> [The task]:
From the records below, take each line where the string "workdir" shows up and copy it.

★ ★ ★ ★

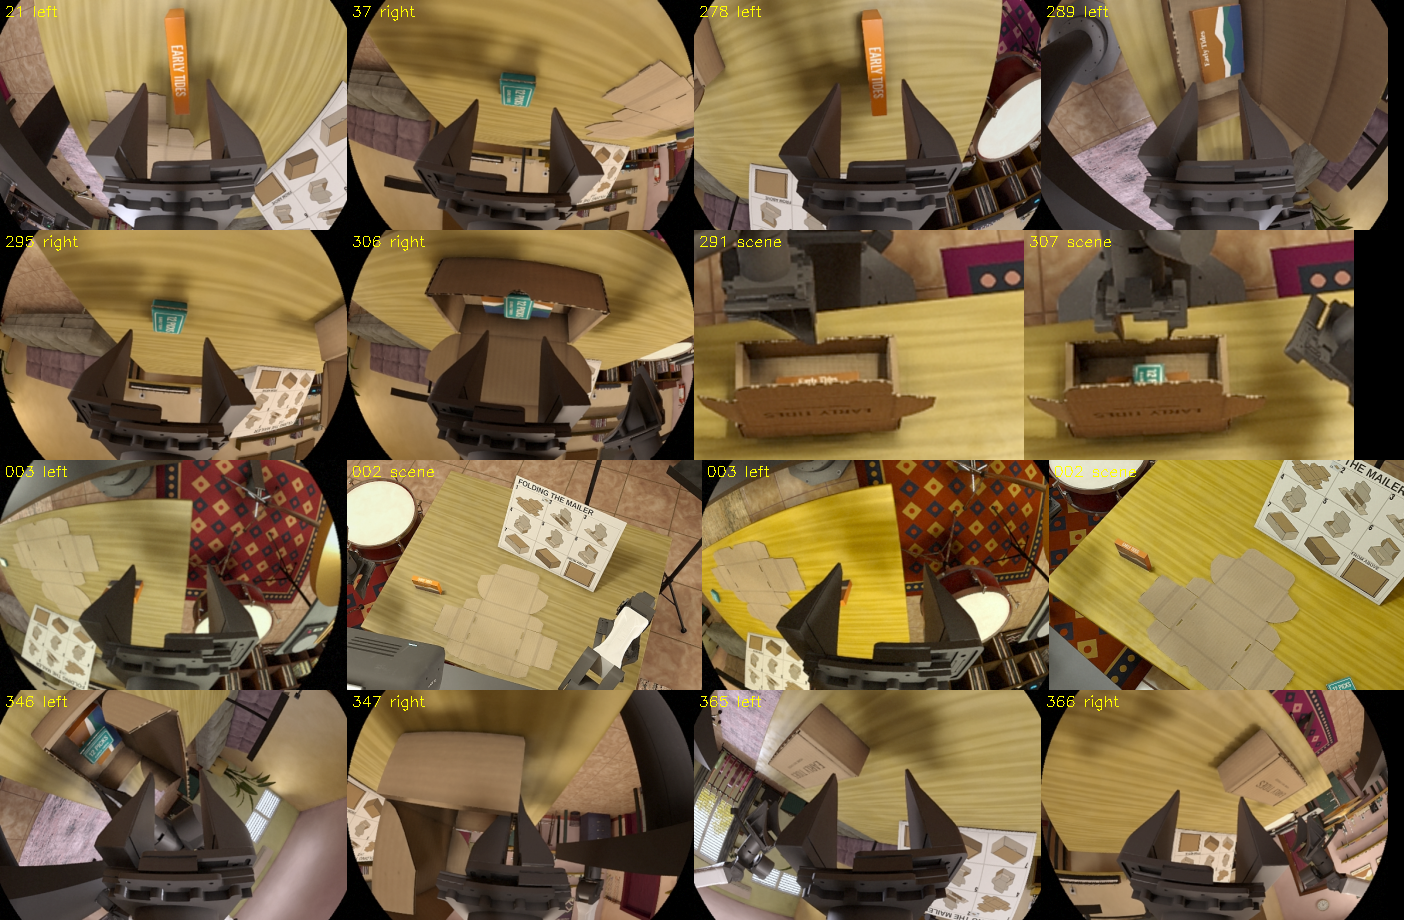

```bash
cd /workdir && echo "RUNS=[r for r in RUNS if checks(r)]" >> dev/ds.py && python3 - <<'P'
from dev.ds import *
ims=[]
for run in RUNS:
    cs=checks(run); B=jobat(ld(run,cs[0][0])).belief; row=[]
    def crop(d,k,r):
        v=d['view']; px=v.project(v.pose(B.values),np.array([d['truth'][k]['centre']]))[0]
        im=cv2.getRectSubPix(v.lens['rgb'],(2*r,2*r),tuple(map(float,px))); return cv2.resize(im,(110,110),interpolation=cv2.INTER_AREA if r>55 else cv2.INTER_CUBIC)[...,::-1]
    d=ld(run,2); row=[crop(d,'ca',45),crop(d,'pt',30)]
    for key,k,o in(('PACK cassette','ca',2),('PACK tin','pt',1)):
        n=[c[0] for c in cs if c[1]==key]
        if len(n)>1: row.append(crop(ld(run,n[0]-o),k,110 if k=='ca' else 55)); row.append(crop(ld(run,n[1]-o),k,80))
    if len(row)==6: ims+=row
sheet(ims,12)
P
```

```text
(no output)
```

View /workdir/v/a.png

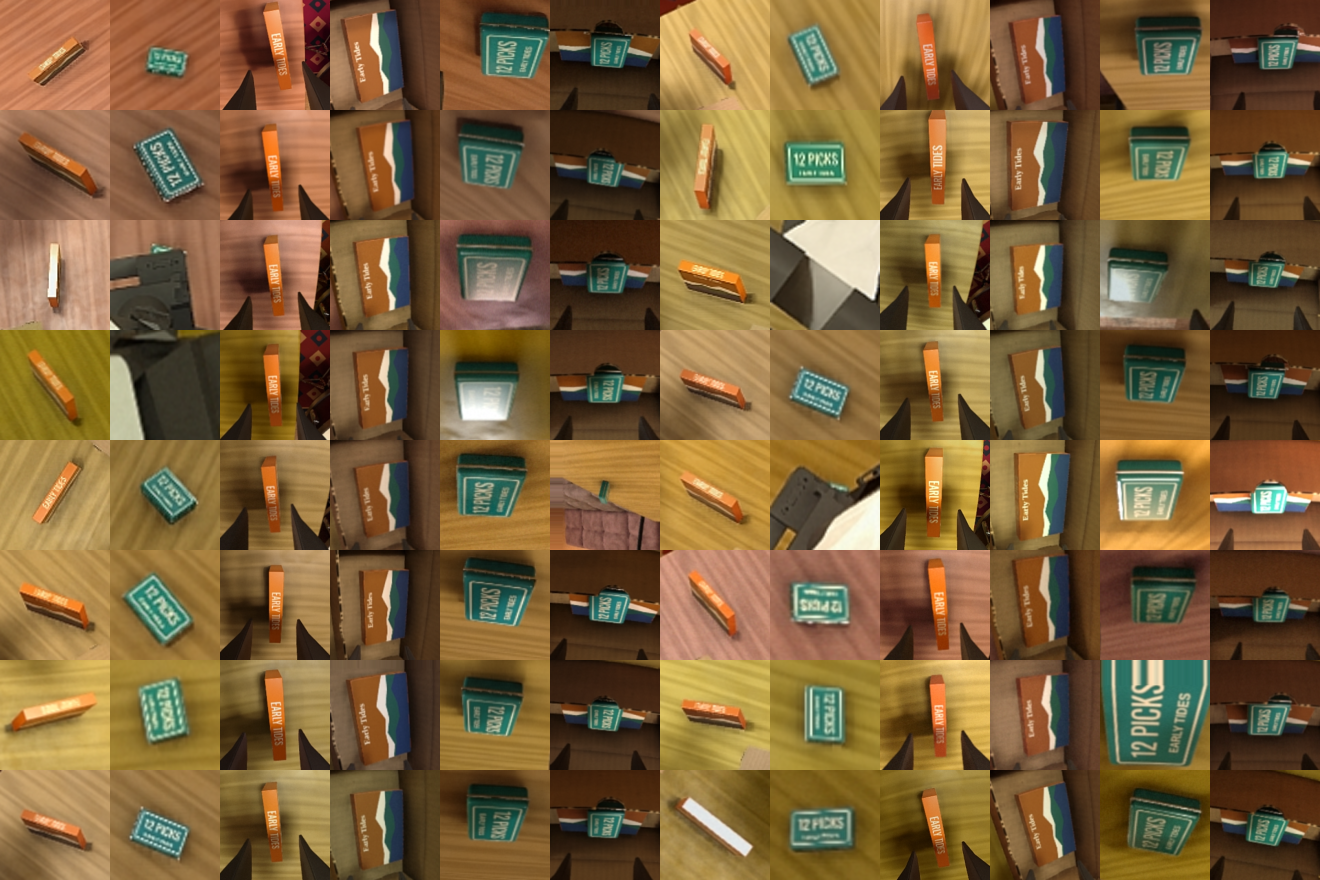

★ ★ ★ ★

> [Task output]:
cd /workdir && echo "RUNS=[r for r in RUNS if checks(r)]" >> dev/ds.py && python3 - <<'P'
View /workdir/v/a.png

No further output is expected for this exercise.